Imagined community implies bonding between members of a community that can be used for better or for worse. It can bring meaning to one’s life and respond to existential questions. T.J. Clark agrees with Anderson’s implications that these formed identities, although socially constructed, are meaningful, “The nation gives form to a shiftless and arbitrary being on earth, it offers a promise of immortality, it is oriented time and again towards – and beyond – the individual’s death.”[vii]. Russia identifies the Eastern Orthodox Church as its main, and perhaps only, religion it follows which indicates that spirituality plays a significant role in Russian culture. Such ties reflect Clark’s claim that nationality, and especially nationalism, can provide answers to ideas about morality. Bonds between members are described as “horizontal comradeship”[viii] which entails a loyalty so strong that sacrifice of one’s life is not uncommon. In imagined communities with strong identities, men and women are willing to die on the battlefield for their nation, hoping that their sacrifice will better their nation and prolong their nation’s legacy.
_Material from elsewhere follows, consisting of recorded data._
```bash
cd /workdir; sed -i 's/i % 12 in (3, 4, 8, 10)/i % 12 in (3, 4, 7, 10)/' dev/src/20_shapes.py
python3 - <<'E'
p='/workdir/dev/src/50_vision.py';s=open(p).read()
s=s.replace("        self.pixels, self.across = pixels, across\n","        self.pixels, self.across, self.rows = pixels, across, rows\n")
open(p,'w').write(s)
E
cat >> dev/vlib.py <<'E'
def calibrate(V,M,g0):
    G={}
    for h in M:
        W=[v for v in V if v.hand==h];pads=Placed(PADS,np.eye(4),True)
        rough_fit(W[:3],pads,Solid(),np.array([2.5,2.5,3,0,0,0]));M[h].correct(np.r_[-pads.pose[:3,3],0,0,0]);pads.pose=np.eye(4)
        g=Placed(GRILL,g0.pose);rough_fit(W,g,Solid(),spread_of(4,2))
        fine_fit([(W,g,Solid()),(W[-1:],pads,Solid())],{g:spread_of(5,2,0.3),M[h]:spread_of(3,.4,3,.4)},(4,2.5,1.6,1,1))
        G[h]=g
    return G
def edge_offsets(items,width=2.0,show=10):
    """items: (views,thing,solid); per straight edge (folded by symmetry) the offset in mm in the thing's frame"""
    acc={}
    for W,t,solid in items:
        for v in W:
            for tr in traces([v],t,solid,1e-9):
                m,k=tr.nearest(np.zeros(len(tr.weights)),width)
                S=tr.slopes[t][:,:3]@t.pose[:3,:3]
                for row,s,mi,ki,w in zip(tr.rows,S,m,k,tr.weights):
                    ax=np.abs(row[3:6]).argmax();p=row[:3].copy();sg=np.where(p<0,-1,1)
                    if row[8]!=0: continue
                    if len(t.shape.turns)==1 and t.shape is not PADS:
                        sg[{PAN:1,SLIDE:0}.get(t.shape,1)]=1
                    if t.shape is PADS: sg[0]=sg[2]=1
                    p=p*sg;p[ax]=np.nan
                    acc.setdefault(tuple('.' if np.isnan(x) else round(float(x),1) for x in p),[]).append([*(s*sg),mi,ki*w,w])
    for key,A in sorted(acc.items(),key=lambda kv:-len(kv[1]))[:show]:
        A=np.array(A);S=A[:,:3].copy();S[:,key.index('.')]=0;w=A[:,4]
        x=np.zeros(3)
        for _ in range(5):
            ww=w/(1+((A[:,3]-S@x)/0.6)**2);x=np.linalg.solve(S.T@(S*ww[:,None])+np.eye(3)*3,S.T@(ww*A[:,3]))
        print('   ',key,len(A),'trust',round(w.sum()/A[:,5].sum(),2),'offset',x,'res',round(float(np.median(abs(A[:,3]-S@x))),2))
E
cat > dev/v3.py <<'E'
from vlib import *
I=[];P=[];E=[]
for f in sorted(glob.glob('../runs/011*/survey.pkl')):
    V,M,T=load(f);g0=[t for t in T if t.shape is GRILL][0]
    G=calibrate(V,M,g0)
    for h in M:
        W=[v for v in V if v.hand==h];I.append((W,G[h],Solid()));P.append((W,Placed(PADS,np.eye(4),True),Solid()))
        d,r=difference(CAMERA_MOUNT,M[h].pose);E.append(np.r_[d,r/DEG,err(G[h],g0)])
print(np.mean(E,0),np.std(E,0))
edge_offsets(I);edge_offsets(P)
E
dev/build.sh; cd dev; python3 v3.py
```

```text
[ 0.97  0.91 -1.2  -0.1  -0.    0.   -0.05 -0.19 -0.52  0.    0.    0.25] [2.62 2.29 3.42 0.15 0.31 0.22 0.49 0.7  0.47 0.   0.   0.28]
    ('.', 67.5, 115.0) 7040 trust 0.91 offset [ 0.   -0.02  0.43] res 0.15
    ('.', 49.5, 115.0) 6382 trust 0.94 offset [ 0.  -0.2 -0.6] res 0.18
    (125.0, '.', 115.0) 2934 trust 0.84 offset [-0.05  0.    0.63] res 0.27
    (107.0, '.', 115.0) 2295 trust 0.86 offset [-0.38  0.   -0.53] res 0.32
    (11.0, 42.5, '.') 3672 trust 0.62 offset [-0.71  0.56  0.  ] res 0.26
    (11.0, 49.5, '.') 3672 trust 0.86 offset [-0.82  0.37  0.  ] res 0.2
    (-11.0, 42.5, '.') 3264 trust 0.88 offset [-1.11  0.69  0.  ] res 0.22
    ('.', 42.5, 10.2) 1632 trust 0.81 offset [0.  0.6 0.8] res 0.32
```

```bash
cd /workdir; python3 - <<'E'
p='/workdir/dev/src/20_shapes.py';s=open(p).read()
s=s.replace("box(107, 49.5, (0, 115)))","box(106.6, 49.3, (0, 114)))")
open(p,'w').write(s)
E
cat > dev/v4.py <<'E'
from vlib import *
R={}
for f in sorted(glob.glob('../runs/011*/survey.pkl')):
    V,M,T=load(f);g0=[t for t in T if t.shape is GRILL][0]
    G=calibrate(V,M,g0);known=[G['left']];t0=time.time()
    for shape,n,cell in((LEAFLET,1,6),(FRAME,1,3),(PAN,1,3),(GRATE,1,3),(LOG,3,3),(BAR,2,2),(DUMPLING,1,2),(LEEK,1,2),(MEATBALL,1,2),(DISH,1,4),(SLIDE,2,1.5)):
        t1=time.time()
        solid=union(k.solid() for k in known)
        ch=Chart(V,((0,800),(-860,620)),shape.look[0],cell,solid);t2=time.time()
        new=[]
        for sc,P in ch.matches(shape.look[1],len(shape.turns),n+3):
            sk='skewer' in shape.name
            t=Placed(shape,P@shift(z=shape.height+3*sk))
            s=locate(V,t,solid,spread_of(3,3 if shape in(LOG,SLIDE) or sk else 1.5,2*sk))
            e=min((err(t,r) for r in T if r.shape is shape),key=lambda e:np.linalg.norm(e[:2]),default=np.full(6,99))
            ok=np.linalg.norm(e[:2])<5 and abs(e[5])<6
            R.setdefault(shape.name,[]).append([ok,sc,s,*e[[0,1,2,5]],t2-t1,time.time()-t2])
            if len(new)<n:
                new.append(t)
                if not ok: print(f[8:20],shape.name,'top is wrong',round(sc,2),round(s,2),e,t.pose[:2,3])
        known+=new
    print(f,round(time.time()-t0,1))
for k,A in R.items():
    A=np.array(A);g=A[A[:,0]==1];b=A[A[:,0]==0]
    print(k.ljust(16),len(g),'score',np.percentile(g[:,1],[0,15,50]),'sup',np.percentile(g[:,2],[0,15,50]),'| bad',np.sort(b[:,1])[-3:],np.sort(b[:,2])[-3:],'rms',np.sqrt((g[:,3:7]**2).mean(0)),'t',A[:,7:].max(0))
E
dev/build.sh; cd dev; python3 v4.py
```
Imagined communities are foundational to health and politics of health. They determine values of a community including stigma around certain illnesses and determine what policies should be set in place for the betterment of the group. They reflect past understandings of health and foreshadow the future of health and wellness. These socially constructed groups have the power to normalize the good, bad, healthy, and unhealthy. For this reason, studying the structure of imagined communities and reflecting how they formed these structure will help future leaders of the community to evolve and prosper.

References

[i] “Nationalism.” Merriam-Webster.com. Accessed March 18, 2017. https://www.merriam-webster.com/dictionary/nationalism.

[ii] “imagined community.” In . : , 2010-01-01. http://www.oxfordreference.com/view/10.1093/oi/authority.20110803095958187.

[iii] Anderson, Benedict. Imagined communities: reflections on the origin and spread of nationalism. Verso, 1991.

[iv] Munro, André. “Benedict Anderson.” Benedict Anderson. Encyclopædia Britannica.

[v] Anderson, Benedict. Imagined communities: reflections on the origin and spread of nationalism. Verso, 1991

[vi] Lu Tang & Bijie Bie (2016) The stigma of autism in china: an analysis of

newspaper portrayals of autism between 2003 and 2012, Health Communication, 31:4,

445-452, DOI:

10.1080/10410236.2014.965381

[vii] Clark, T. J. “In a Pomegranate Chandelier.” Review of Imagined Communities: Reflections on the Origin and Spread of Nationalism, by Benedict Anderson and Under Three Flags: Anarchism and the Anti-Colonial Imagination, by Benedict Anderson. London Review of Books 28 no. 18 (2006): 6-8, https://www.lrb.co.uk/v28/n18/tj-clark/in-a-pomegranate-chandelier.

[viii] Anderson, Benedict. Imagined communities: reflections on the origin and spread of nationalism. Verso, 1991.